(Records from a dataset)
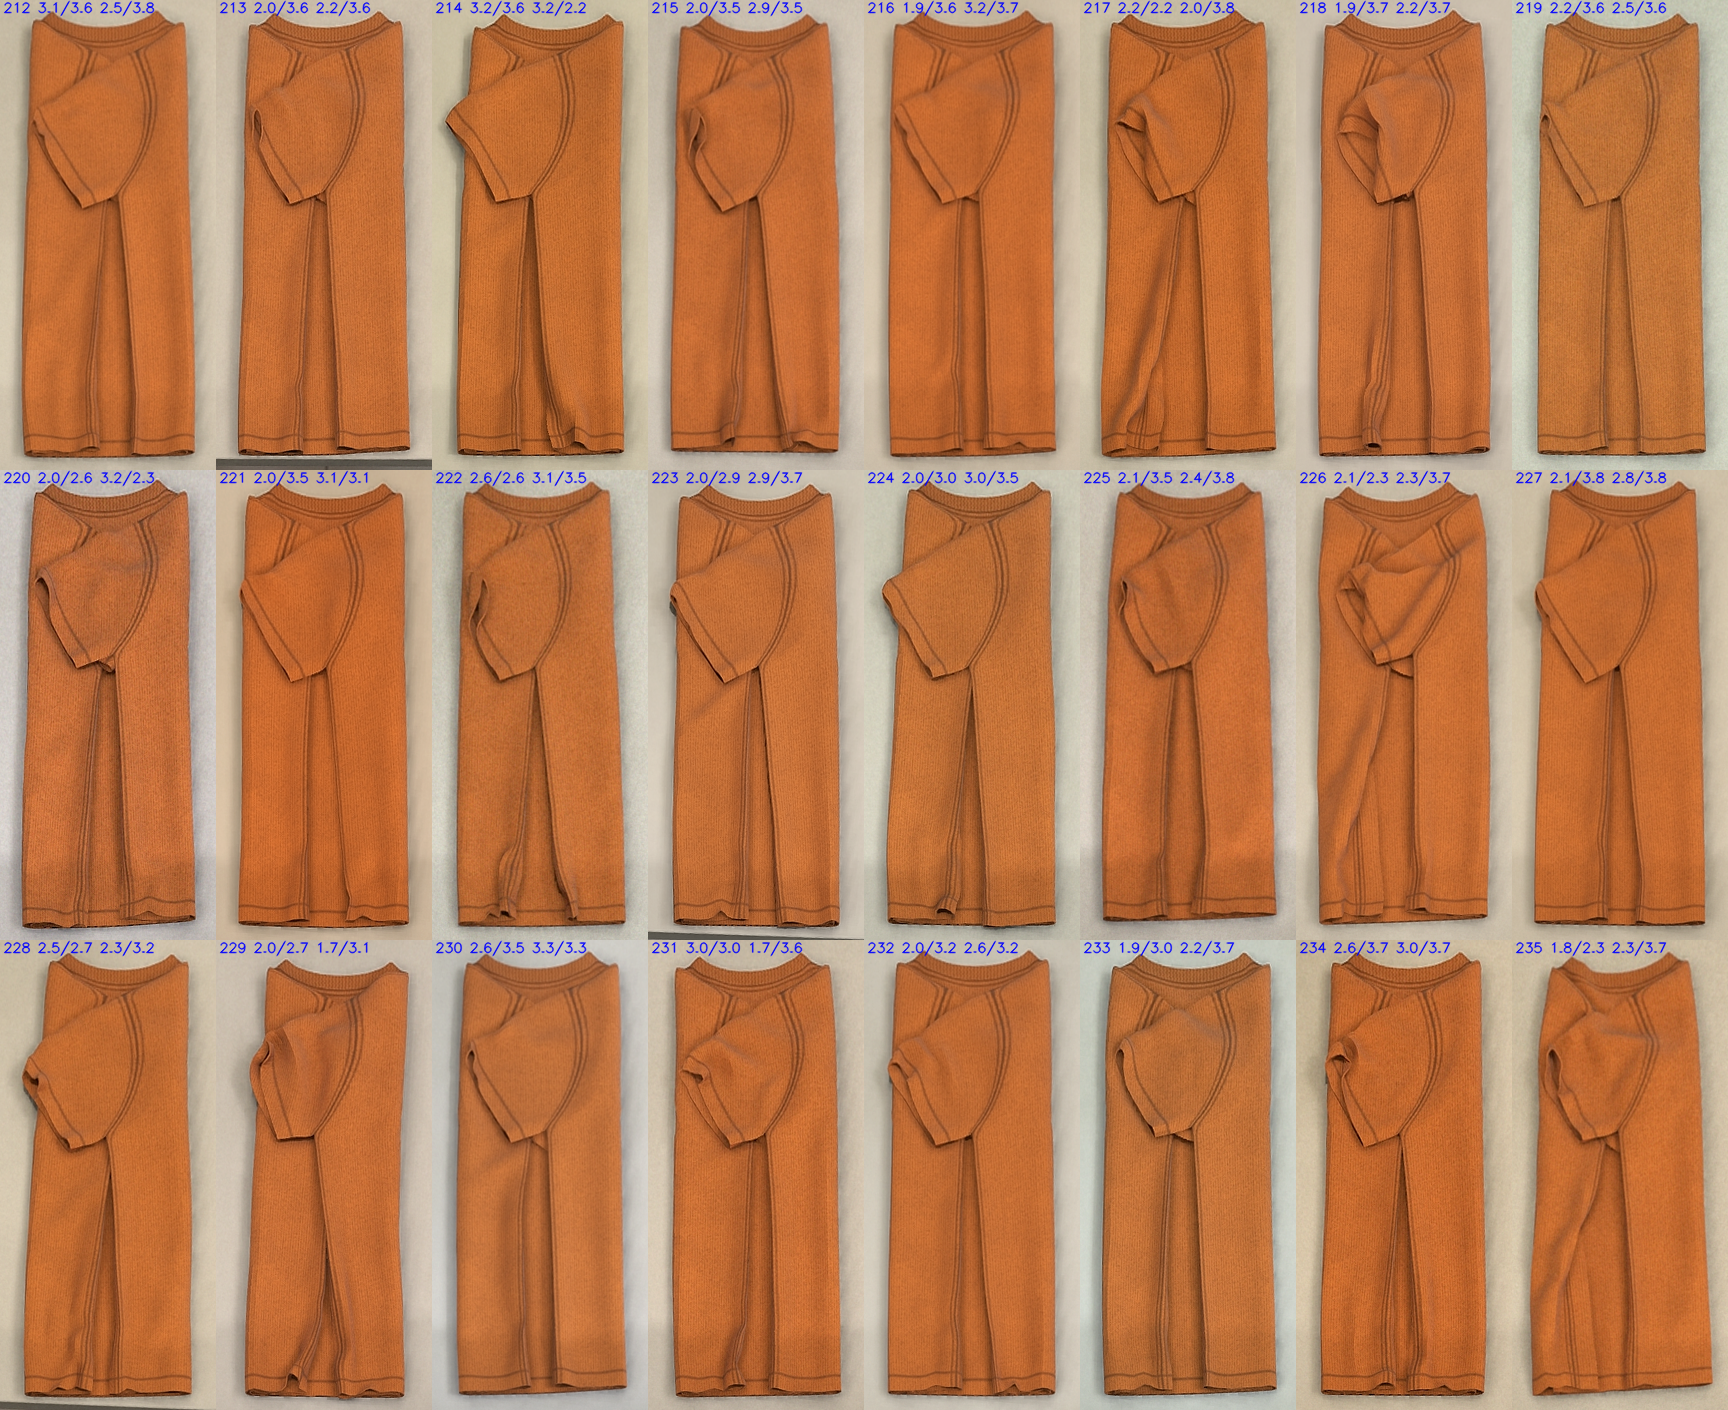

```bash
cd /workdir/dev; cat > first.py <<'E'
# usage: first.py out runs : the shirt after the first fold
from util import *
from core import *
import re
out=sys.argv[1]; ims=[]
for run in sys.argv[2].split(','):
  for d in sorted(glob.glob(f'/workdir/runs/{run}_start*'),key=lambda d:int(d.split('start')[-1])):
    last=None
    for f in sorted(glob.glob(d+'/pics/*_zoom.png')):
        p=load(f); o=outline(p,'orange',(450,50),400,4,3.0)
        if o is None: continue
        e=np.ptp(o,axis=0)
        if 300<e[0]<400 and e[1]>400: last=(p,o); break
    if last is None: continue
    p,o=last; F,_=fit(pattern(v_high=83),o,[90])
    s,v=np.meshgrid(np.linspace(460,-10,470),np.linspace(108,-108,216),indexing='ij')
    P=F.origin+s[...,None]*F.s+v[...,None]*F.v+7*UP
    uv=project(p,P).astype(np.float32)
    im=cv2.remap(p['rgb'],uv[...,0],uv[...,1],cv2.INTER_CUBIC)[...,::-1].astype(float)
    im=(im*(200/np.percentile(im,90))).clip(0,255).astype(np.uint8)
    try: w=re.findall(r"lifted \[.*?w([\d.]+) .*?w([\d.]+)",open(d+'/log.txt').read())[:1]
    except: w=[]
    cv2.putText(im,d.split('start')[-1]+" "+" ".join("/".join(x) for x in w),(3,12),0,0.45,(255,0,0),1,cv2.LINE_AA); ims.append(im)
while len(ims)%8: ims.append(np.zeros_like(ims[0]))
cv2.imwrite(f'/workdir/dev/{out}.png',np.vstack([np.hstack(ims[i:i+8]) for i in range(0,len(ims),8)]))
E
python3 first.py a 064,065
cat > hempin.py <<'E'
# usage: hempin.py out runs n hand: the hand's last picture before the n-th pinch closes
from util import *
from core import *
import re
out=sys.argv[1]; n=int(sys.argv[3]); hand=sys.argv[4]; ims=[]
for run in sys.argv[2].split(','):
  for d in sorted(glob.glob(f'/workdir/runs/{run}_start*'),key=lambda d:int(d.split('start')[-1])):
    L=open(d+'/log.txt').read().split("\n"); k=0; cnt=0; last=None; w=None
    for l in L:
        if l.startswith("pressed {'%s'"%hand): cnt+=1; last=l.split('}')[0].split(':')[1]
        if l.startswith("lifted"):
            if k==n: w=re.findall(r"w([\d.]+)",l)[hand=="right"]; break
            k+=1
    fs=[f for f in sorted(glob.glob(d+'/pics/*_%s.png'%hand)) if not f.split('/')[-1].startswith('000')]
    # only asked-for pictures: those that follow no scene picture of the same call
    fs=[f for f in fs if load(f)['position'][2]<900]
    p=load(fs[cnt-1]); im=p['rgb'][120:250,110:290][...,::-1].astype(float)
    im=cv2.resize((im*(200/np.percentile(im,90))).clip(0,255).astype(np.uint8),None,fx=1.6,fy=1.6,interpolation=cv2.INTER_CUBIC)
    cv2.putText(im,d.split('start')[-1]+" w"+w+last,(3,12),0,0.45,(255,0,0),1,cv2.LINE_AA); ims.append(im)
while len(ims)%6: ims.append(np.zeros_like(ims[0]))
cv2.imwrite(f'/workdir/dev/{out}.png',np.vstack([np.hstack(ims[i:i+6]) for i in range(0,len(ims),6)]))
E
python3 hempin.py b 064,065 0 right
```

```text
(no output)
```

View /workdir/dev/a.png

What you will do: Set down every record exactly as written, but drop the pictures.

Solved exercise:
```bash
cd /workdir/dev; cat > first.py <<'E'
# usage: first.py out runs : the shirt after the first fold
from util import *
from core import *
import re
out=sys.argv[1]; ims=[]
for run in sys.argv[2].split(','):
  for d in sorted(glob.glob(f'/workdir/runs/{run}_start*'),key=lambda d:int(d.split('start')[-1])):
    last=None
    for f in sorted(glob.glob(d+'/pics/*_zoom.png')):
        p=load(f); o=outline(p,'orange',(450,50),400,4,3.0)
        if o is None: continue
        e=np.ptp(o,axis=0)
        if 300<e[0]<400 and e[1]>400: last=(p,o); break
    if last is None: continue
    p,o=last; F,_=fit(pattern(v_high=83),o,[90])
    s,v=np.meshgrid(np.linspace(460,-10,470),np.linspace(108,-108,216),indexing='ij')
    P=F.origin+s[...,None]*F.s+v[...,None]*F.v+7*UP
    uv=project(p,P).astype(np.float32)
    im=cv2.remap(p['rgb'],uv[...,0],uv[...,1],cv2.INTER_CUBIC)[...,::-1].astype(float)
    im=(im*(200/np.percentile(im,90))).clip(0,255).astype(np.uint8)
    try: w=re.findall(r"lifted \[.*?w([\d.]+) .*?w([\d.]+)",open(d+'/log.txt').read())[:1]
    except: w=[]
    cv2.putText(im,d.split('start')[-1]+" "+" ".join("/".join(x) for x in w),(3,12),0,0.45,(255,0,0),1,cv2.LINE_AA); ims.append(im)
while len(ims)%8: ims.append(np.zeros_like(ims[0]))
cv2.imwrite(f'/workdir/dev/{out}.png',np.vstack([np.hstack(ims[i:i+8]) for i in range(0,len(ims),8)]))
E
python3 first.py a 064,065
cat > hempin.py <<'E'
# usage: hempin.py out runs n hand: the hand's last picture before the n-th pinch closes
from util import *
from core import *
import re
out=sys.argv[1]; n=int(sys.argv[3]); hand=sys.argv[4]; ims=[]
for run in sys.argv[2].split(','):
  for d in sorted(glob.glob(f'/workdir/runs/{run}_start*'),key=lambda d:int(d.split('start')[-1])):
    L=open(d+'/log.txt').read().split("\n"); k=0; cnt=0; last=None; w=None
    for l in L:
        if l.startswith("pressed {'%s'"%hand): cnt+=1; last=l.split('}')[0].split(':')[1]
        if l.startswith("lifted"):
            if k==n: w=re.findall(r"w([\d.]+)",l)[hand=="right"]; break
            k+=1
    fs=[f for f in sorted(glob.glob(d+'/pics/*_%s.png'%hand)) if not f.split('/')[-1].startswith('000')]
    # only asked-for pictures: those that follow no scene picture of the same call
    fs=[f for f in fs if load(f)['position'][2]<900]
    p=load(fs[cnt-1]); im=p['rgb'][120:250,110:290][...,::-1].astype(float)
    im=cv2.resize((im*(200/np.percentile(im,90))).clip(0,255).astype(np.uint8),None,fx=1.6,fy=1.6,interpolation=cv2.INTER_CUBIC)
    cv2.putText(im,d.split('start')[-1]+" w"+w+last,(3,12),0,0.45,(255,0,0),1,cv2.LINE_AA); ims.append(im)
while len(ims)%6: ims.append(np.zeros_like(ims[0]))
cv2.imwrite(f'/workdir/dev/{out}.png',np.vstack([np.hstack(ims[i:i+6]) for i in range(0,len(ims),6)]))
E
python3 hempin.py b 064,065 0 right
```

```text
(no output)
```

View /workdir/dev/a.png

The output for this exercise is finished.